Cette réorientation stratégique a redonné un souffle à cette milice russe, malgré les revers subis après la disparition de son fondateur, Evgueni Prigojine. Aujourd’hui, le Groupe Wagner, dirigé par son fils Pavel, compte environ 500 hommes déployés à Bangui, où il étend son influence bien au-delà des simples opérations militaires.

Un réseau criminel structuré autour de ressources stratégiques

La République centrafricaine offre un terreau idéal pour ces activités illicites. Peu surveillée par les puissances occidentales, ce pays regorge de richesses naturelles comme l’or, les diamants et l’uranium. Le Groupe Wagner exploite notamment des mines d’or, générant des bénéfices estimés à près de 180 millions de dollars par an selon Global Initiative.

Le trafic de tramadol, acheminé depuis la République démocratique du Congo par voie fluviale, s’ajoute à ce tableau. Il se diffuse ensuite dans les rues de Bangui et ses environs, souvent sous le contrôle direct des mercenaires. Leur réseau ne se limite pas aux frontières centrafricaines : ils approvisionnent également des groupes armés voisins, à des prix gonflés.

Une influence toxique sur les institutions et la société

Le Groupe Wagner ne se contente pas de contrôler des mines ou de vendre des substances illicites. Il s’immisce aussi dans les rouages du pouvoir. Selon des experts cités par le Wall Street Journal, les mercenaires fournissent du tramadol non seulement à la garde présidentielle et à des milices locales comme les Requins, mais aussi aux mineurs d’or travaillant sous leur autorité.
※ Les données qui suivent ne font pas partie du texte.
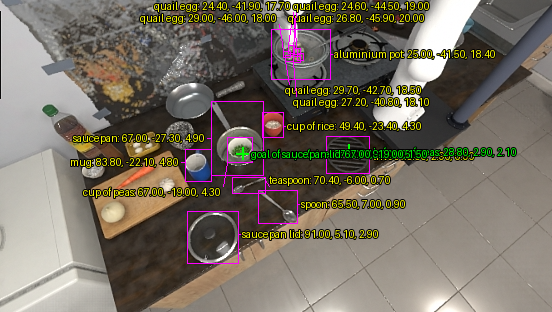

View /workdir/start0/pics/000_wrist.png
Ces distributions s’étendent même aux membres des forces de sécurité et aux manifestants pro-russes, avec un objectif clair : booster leur endurance physique lors des affrontements. Une tactique déjà observée dans d’autres zones de conflit où Wagner opère.

Une menace qui dépasse les frontières centrafricaines

Les spécialistes redoutent une extension des activités de Wagner vers le Soudan voisin. Les Forces de soutien rapide (FSR), déjà actives dans des régions proches de la Centrafrique, pourraient servir de relais à cette expansion. Une perspective inquiétante, alors que le groupe cherche à consolider sa présence en Afrique malgré les pressions internationales.